Como prevenir novos eventos?
Primeiro, deve-se avaliar se existe etiologia cardioembólica evidente (FA ou flutter atrial com clínica e imagem compatíveis ou história prévia de AIT/AVCi cardioembólico). Nestes casos, a anticoagulação está indicada. Isso independente da arritmia ser paroxística, persistente ou permanente. Não há necessidade de realização de terapia antiplaquetária.
Nos casos de etiologia aterotrombótica ou lacunar, a base do manejo é a terapia antiplaquetária e controle do risco cardiovascular (hipertensão, dislipidemia, síndrome metabólica, etc.).
Há benefício em iniciar as medidas preventivas o quanto antes. O estudo mais importante que avaliou o impacto do tratamento precoce no AIT foi o EXPRESS (https://pubmed.ncbi.nlm.nih.gov/17928046/). Esse trabalho encontrou uma redução de risco de AVCi em 90 dias quando o tratamento foi iniciado em menos de 24 horas. Esta redução de risco foi sustentada em um acompanhamento de 10 anos.
O uso do AAS precocemente no AIT já é bem estabelecido. Além disso, deve-se identificar os pacientes com ABCD2 maior ou igual a 4, pois estes podem se beneficiar de DAPT - associação de AAS e clopidogrel.
Os estudos CHANCE e POINT são os principais trabalhos que compararam a monoterapia com AAS contra DAPT em pacientes com AIT de alto risco (https://pubmed.ncbi.nlm.nih.gov/25957224/, https://pubmed.ncbi.nlm.nih.gov/29766750/). Ambos mostraram um benefício da DAPT na prevenção de AVCi em 90 dias. A redução de risco foi maior nos primeiros 21 dias após o AIT.

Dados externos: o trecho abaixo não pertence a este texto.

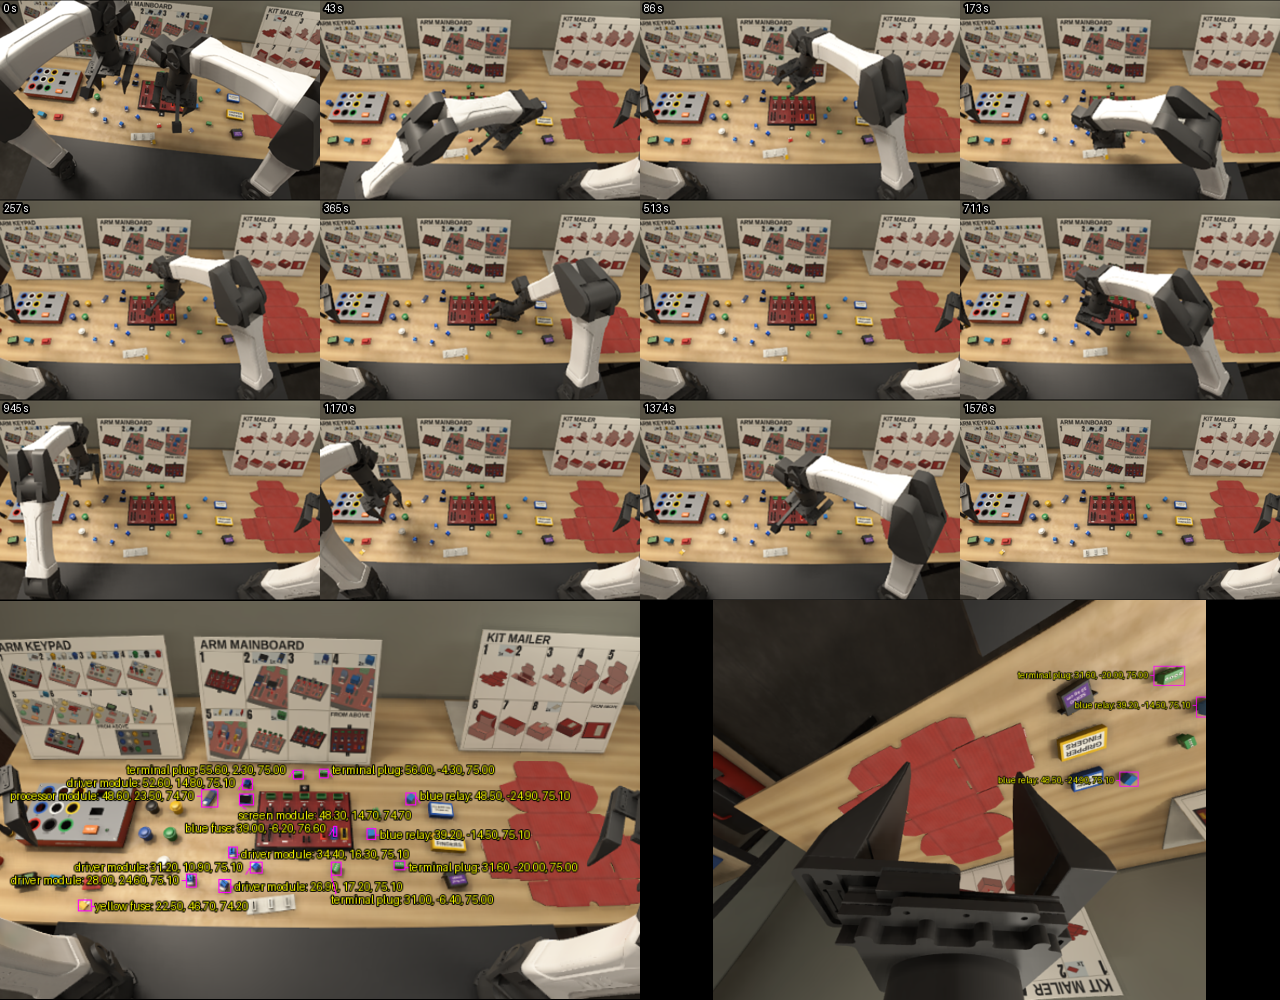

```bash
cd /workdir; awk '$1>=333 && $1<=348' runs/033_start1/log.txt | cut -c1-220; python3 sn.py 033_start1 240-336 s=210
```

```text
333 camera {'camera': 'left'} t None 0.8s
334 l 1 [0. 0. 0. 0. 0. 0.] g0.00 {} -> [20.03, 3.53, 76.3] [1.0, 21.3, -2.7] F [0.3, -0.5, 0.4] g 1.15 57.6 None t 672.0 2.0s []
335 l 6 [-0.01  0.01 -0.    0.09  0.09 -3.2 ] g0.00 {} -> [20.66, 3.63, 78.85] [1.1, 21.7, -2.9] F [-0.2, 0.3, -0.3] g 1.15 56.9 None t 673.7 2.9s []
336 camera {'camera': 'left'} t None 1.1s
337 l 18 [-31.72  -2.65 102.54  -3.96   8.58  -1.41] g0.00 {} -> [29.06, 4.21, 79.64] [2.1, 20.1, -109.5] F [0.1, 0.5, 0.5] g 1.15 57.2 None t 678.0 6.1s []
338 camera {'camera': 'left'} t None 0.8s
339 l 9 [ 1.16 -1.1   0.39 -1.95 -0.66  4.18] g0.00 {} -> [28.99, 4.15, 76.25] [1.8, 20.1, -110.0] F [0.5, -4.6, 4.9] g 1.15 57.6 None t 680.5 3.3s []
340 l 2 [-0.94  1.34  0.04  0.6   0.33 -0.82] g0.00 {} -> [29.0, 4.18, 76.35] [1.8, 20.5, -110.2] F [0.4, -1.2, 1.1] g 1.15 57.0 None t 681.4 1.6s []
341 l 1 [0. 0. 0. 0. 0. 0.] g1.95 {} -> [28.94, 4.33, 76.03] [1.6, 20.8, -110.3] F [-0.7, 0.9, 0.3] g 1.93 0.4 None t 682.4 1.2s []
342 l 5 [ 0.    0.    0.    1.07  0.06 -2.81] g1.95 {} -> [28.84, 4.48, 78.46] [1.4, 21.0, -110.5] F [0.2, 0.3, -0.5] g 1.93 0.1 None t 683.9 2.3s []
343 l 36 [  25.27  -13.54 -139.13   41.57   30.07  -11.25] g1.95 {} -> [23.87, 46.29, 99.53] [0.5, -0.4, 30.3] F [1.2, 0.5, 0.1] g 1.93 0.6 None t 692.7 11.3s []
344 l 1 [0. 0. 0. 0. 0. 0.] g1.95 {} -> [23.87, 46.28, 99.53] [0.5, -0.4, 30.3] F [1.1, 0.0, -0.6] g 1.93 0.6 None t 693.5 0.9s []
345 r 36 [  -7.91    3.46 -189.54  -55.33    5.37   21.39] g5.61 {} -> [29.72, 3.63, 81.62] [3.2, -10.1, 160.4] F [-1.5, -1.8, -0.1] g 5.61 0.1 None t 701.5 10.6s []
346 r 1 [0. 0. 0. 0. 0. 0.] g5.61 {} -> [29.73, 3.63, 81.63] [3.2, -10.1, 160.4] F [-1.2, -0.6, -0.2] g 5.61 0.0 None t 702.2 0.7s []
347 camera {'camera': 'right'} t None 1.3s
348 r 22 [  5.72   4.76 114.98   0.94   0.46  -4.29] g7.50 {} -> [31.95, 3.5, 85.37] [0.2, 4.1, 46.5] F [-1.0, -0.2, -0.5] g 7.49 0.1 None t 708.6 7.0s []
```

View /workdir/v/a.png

Assim, a recomendação atual é:
- ABCD2 < 4: monoterapia com AAS 300mg de ataque seguido de 75-100 mg/dia.
- ABCD2 ≥ 4: DAPT por 21 dias. Ataque com clopidogrel 300mg e AAS 300mg, seguido de manutenção com clopidogrel 75 mg/dia e AAS 75 a 100 mg/dia. Após, manter monoterapia com AAS.
- Em pacientes que se apresentam após 7 dias do evento isquêmico, não há benefício de realizar DAPT mesmo se alto risco.
O tratamento para dislipidemia deve ser feito com estatinas de alta potência (ex.: atorvastatina 40 a 80 mg/dia). A meta é de LDL menor que 50 a 70 mg/dL em controle ambulatorial.
Em casos de aterosclerose de grandes vasos, existem algumas particularidades. Endarterectomia de carótida é recomendada em estenoses de 70 a 99% e AIT compatível com o lado da estenose. Deve-se avaliar a indicação durante a internação, pois o benefício é maior quando o procedimento é realizado em até 14 dias do evento. Se o risco cirúrgico for alto ou a estenose menor que 70%, a indicação deve ser individualizada. O tratamento com AAS, DAPT e controle de risco cardiovascular seguem a recomendação geral.
Na estenose de grandes vasos intracranianos, não está recomendado terapia com angioplastia ou stent no tratamento inicial. Se a estenose for de 50 a 99%, o tratamento preferencial é com AAS 325mg/dia. Em estenoses 70 a 99%, a DAPT pode ser considerada por até 90 dias após evento.
Em casos de eventos lacunares/aterosclerose de pequenos vasos, o tratamento deve seguir as recomendações de terapia antiplaquetária e controle de risco cardiovascular gerais.